Catégorie : Lectures – Classement par Genre

Le dissident chinois – Nell Freudenberger

le dissident chinoisNote/4 etoiles

Dans le cadre d’un échange artistique avec les Etats-Unis, Yuan Zhao, un jeune dissident chinois,  s’installe à Los Angeles pour un an. Il donne des cours d’art dans une école de jeunes filles, et est hébergé par la famille Travers. Malgré les apparences, l’équilibre familial de ses hôtes est fragile: Le père, Gordon, psychiatre et passionné de généalogie, s’éloigne de plus en plus de sa femme, Cece, et de ses enfants, Olivia et Max. Cece, si elle tente tant bien que mal de garder l’image d’une épouse attentionnée et d’une mère compréhensive, n’est pourtant plus amoureuse de son mari depuis longtemps,  et a du mal à accepter l’attitude provocatrice de ses enfants, surtout celle de son fils ainé, qui vient d’être condamné à des travaux d’intérêt général.  Le retour à L.A. du frère de Gordon, Phil, avec qui elle entretient une relation ambigüe, va semer encore un peu plus le trouble dans l’esprit de Cece.
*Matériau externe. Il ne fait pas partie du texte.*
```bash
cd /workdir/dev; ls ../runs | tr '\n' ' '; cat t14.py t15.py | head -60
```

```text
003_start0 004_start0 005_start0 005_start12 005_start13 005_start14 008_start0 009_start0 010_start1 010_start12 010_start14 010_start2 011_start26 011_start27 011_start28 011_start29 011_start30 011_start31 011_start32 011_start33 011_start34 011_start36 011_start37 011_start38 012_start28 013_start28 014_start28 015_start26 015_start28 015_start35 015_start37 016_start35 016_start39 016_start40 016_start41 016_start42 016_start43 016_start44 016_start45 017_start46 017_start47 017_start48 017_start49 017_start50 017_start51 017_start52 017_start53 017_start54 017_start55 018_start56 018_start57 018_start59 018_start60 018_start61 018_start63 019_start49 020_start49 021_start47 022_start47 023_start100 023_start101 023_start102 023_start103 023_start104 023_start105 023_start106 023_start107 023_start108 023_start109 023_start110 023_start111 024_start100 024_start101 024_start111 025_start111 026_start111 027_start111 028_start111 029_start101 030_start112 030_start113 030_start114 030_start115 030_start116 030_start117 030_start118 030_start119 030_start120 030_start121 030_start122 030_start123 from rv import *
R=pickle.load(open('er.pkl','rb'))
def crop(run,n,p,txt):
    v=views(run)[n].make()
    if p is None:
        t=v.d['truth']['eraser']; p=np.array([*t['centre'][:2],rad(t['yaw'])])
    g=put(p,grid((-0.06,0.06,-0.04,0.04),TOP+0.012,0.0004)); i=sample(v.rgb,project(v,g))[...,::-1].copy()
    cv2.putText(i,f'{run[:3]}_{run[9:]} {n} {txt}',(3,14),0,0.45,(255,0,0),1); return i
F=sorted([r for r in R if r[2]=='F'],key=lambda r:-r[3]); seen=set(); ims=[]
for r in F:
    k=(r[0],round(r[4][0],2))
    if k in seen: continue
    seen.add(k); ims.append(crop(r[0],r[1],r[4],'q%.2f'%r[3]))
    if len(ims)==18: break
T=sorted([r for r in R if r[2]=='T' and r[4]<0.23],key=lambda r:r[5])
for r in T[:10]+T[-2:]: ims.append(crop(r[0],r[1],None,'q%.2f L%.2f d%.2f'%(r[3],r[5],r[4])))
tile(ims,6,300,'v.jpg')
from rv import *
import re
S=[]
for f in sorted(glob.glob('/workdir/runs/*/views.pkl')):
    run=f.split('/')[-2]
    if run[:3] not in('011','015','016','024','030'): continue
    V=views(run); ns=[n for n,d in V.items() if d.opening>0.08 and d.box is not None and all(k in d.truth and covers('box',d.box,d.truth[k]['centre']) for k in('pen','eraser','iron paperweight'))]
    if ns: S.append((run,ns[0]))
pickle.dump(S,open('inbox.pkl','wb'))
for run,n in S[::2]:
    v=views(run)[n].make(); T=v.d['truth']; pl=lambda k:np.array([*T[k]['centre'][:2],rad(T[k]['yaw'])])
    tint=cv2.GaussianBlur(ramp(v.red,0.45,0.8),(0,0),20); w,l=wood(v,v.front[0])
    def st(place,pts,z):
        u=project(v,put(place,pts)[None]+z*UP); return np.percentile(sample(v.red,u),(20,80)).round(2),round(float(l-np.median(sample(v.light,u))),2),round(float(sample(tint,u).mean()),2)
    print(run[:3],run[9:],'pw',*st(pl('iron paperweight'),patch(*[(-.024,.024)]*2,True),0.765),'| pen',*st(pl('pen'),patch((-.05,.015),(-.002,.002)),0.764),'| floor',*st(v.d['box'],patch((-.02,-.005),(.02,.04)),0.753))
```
Ce premier roman de Nell Freudenberger fonctionne sur l’alternance de deux récits, celui de Yuan Zhao (à la 1ère personne), et celui de Cece (à la 3ème personne). Le jeune  chinois  évoque surtout l’ébullition artistique d’un petit quartier de Pékin aux début des années 90,  et les performances audacieuses qu’y organisait un cousin talentueux. Ses souvenirs permettent de lancer quelques pistes de réflexions intéressantes sur l’art, sur son sens même (qu’est ce que l’art, qu’est ce qui n’en est pas?), ou sur la paternité d’une œuvre (la photo d’une performance appartient elle à l’artiste ou au photographe?).  Il se souvient aussi de la jolie Mieling… Yuan Zhao n’a pas grand chose en commun avec Cece, une américaine d’age mur qui tente de préserver l’unité vacillante de sa famille aux dépens de ses propres désirs. Rien en commun, si ce n’est peut être de n’avoir ni l’un ni l’autre trouvé leurs  vraies places dans leurs mondes respectifs. Roman doux amer sur les désirs inassouvis, les opportunités ratées et les faux semblants, Le dissident chinois touche par la finesse des personnages, et par la discrète émotion exhalée par leurs cheminements intérieurs. Dommage en revanche que le rapport entre ces deux personnages ne soit pas plus développé, Yuan et Cece ne font que se croiser, et l’auteur a finalement trop peu exploité le thème du choc des cultures. Un bon roman, mais qui me laisse quand même quelques regrets.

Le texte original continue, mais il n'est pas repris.